Il y a très longtemps, au début des temps, quand les hommes et les bêtes étaient frères et ne levaient pas la main les uns sur les autres, le monde était merveilleux. L'eau douce coulait des collines, la terre était fertile et les récoltes florissantes. Il y en avait assez, et même plus, pour tout le monde. Toutefois…
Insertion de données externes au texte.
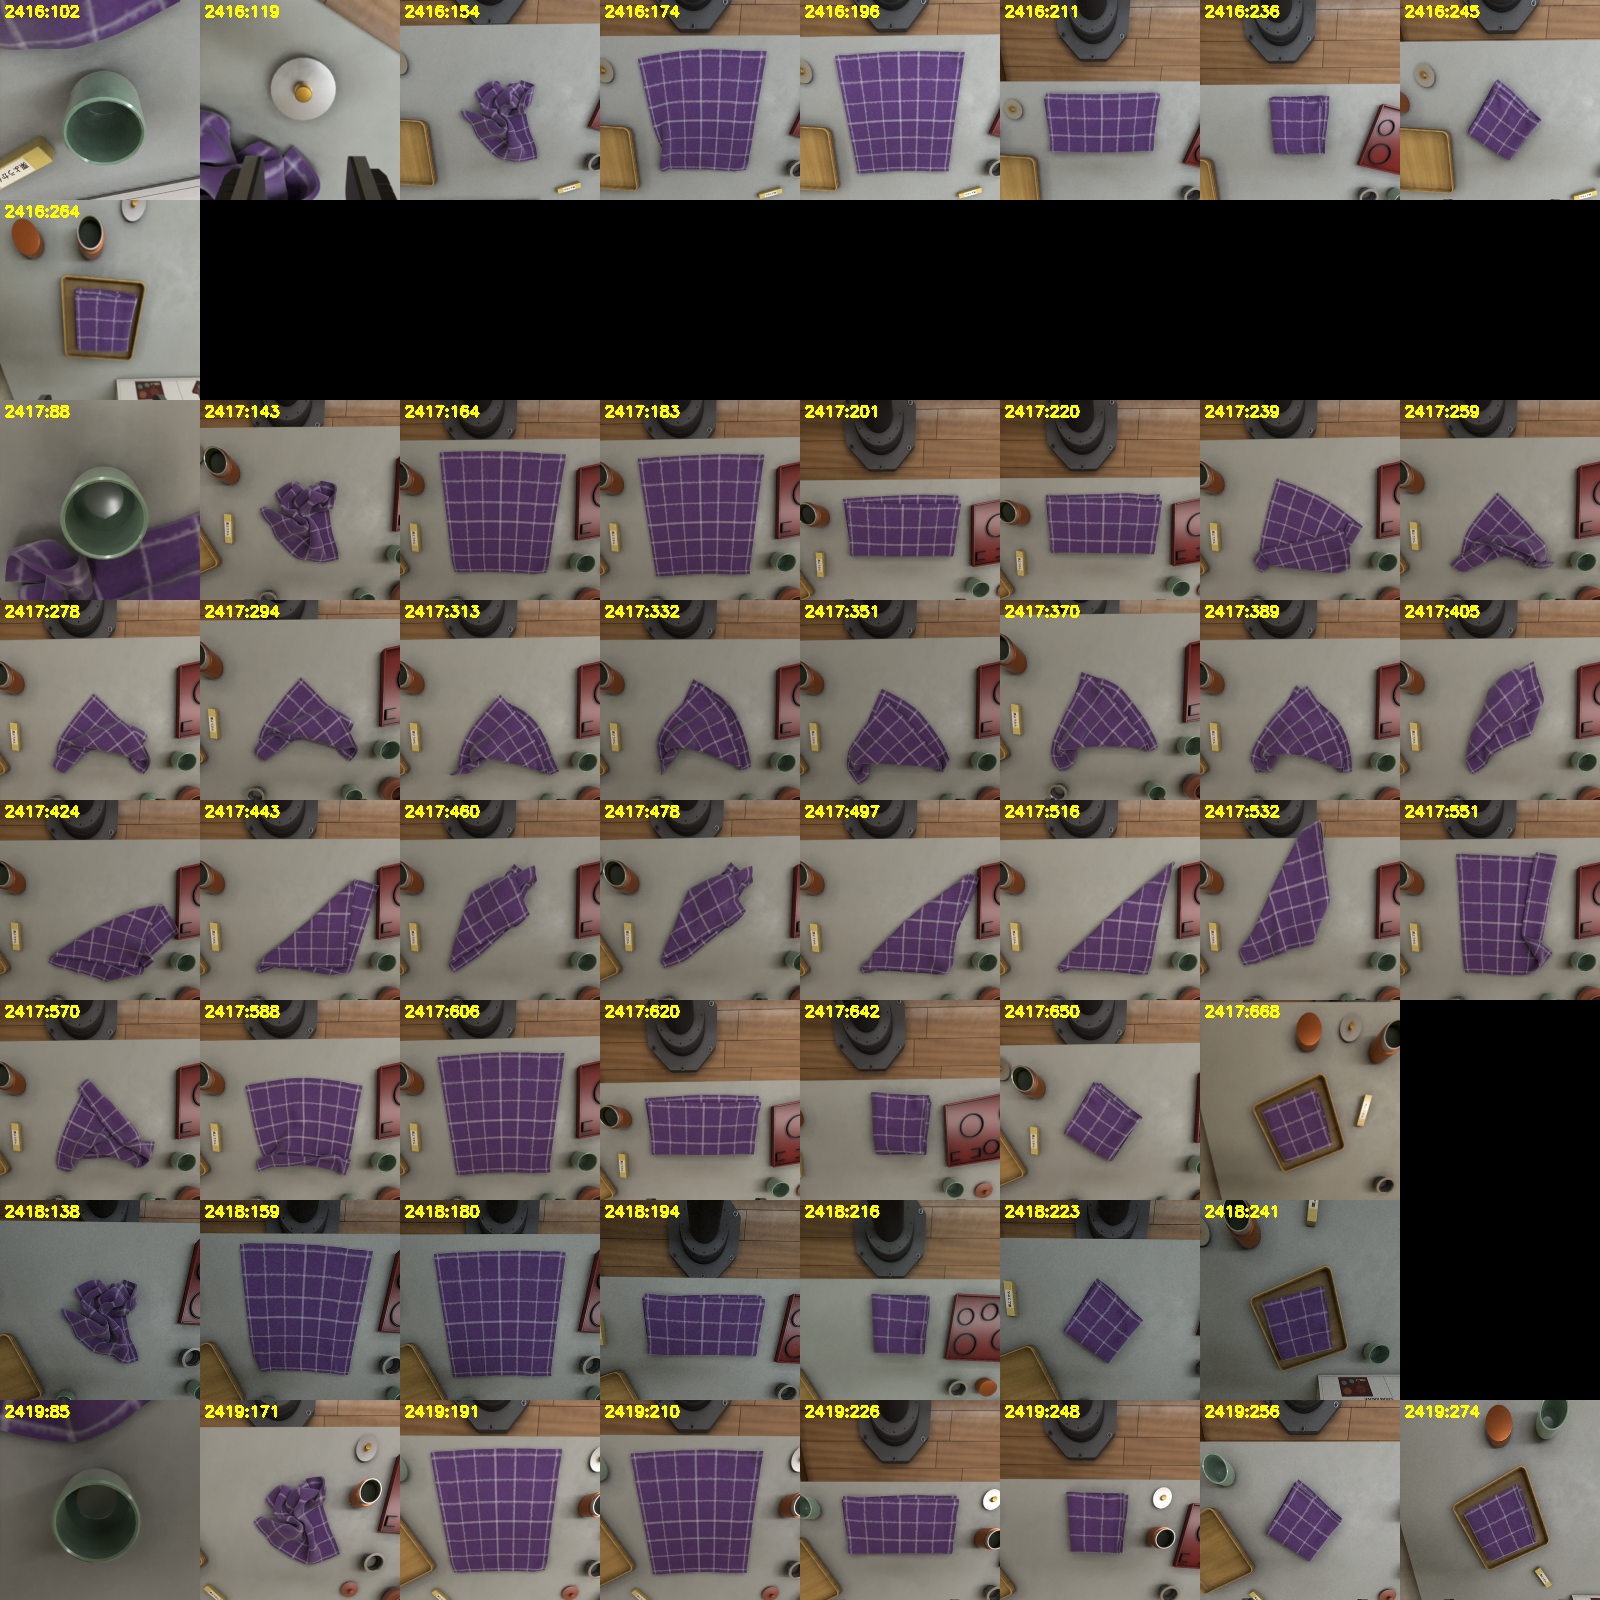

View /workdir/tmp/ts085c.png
Le Grand Dieu qui avait créé le monde habitait au sommet de la haute montagne sacrée où aucun homme n'avait le droit de mettre les pieds. Il était heureux du résultat de son travail. Satisfait, mais à un détail près.
Si le combat était inconnu, la dispute ne l'était pas et l'homme s'était avéré être la créature la plus contestataire de la terre ! Lorsque deux hommes de tribus différentes se rencontraient, ils s'accroupissaient sur leurs hanches et commençaient à se disputer pour savoir laquelle de leurs tribus respectives était la meilleure.
Même dans les villages, au sein de leur propre peuple, ils passaient de nombreuses heures à se quereller. Ils cherchaient la réponse à la question de savoir pourquoi telle vache était brune et telle autre noire et blanche, ou si c'était telle femme ou telle autre qui était la meilleure cuisinière.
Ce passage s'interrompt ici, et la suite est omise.